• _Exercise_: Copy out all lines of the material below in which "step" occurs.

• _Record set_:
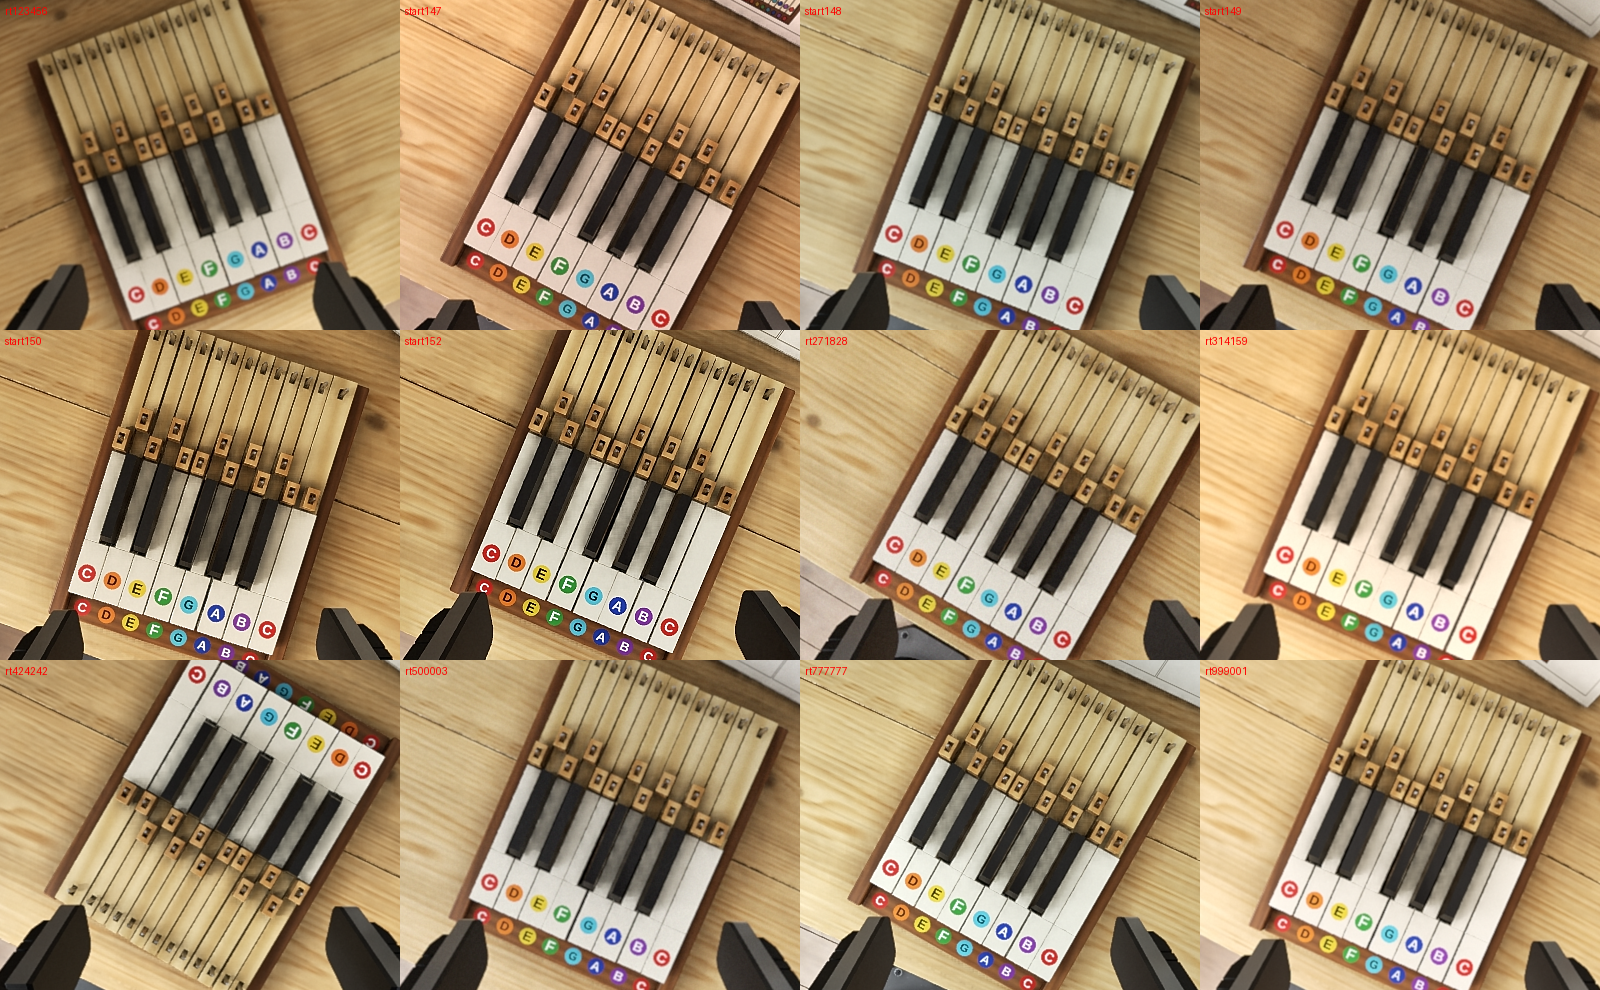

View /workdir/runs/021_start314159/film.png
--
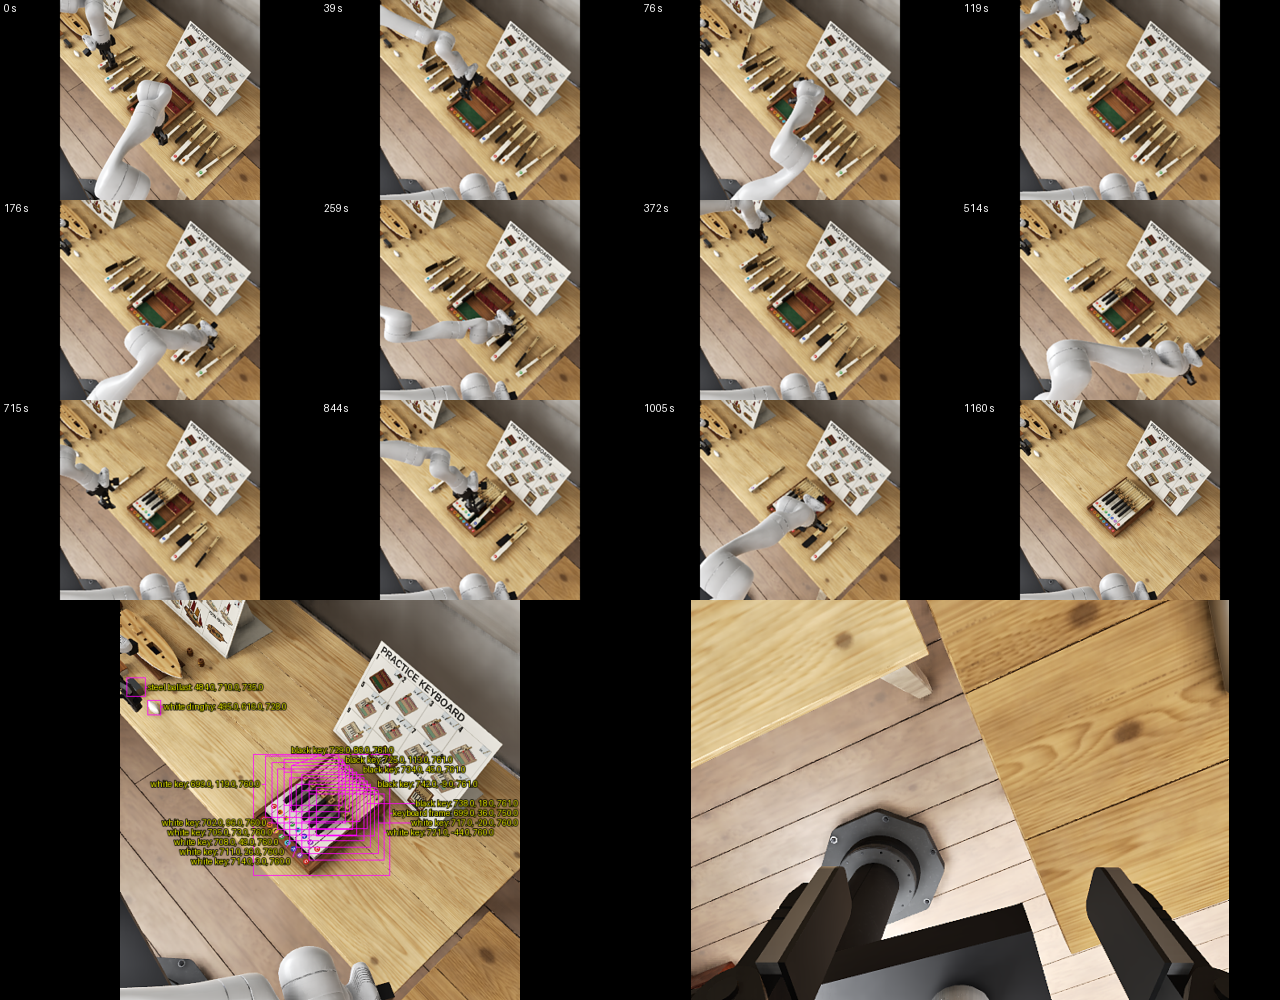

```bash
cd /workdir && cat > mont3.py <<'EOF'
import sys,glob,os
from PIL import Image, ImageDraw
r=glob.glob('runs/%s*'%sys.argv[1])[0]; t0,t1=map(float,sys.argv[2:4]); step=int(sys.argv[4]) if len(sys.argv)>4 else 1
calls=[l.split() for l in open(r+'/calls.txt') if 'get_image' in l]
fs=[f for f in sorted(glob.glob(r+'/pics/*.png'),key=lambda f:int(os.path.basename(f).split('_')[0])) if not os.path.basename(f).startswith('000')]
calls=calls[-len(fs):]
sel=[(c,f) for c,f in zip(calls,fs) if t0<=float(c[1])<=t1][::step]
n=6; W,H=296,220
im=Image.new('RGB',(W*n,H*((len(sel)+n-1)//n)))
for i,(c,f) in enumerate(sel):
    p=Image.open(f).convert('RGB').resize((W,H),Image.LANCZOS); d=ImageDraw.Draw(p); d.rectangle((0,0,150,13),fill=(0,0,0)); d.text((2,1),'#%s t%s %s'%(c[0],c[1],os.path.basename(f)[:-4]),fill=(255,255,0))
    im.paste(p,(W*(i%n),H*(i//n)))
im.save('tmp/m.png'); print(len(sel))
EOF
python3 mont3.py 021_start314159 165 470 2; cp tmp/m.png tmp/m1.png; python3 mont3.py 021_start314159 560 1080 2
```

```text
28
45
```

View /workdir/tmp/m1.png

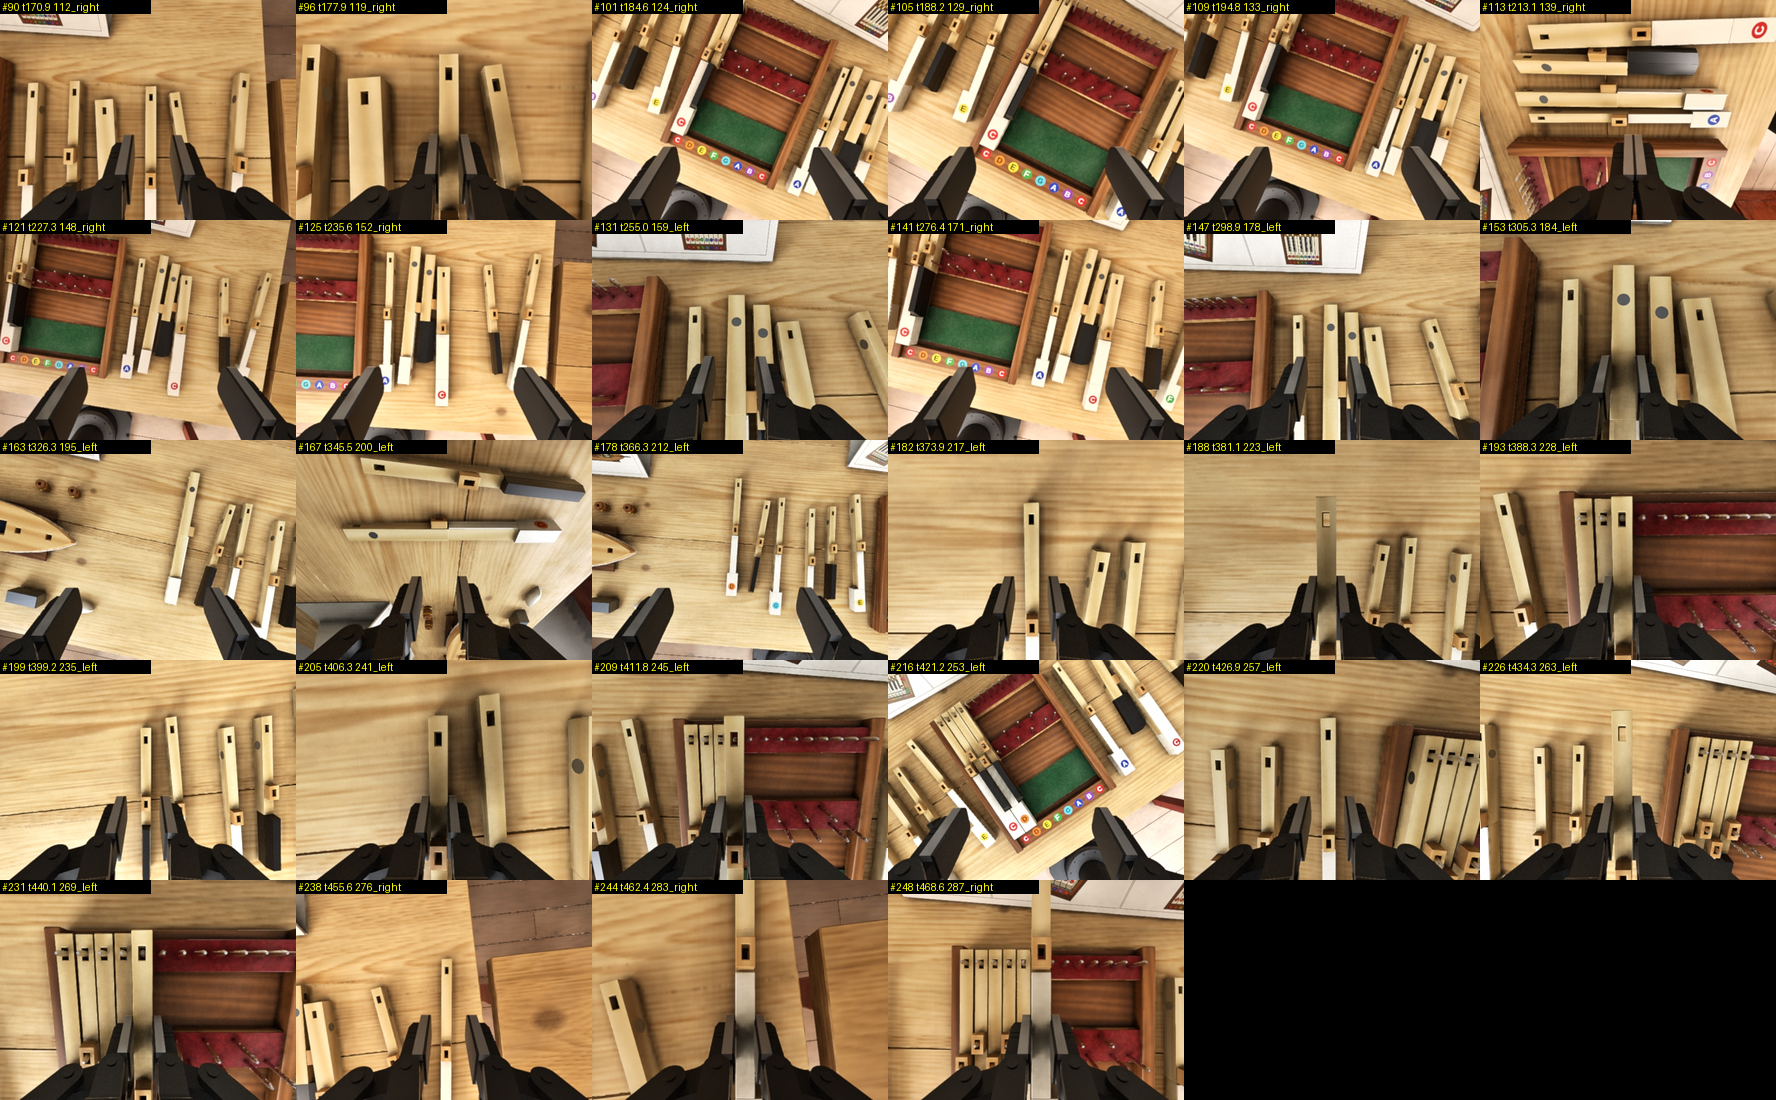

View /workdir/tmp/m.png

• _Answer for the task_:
r=glob.glob('runs/%s*'%sys.argv[1])[0]; t0,t1=map(float,sys.argv[2:4]); step=int(sys.argv[4]) if len(sys.argv)>4 else 1
sel=[(c,f) for c,f in zip(calls,fs) if t0<=float(c[1])<=t1][::step]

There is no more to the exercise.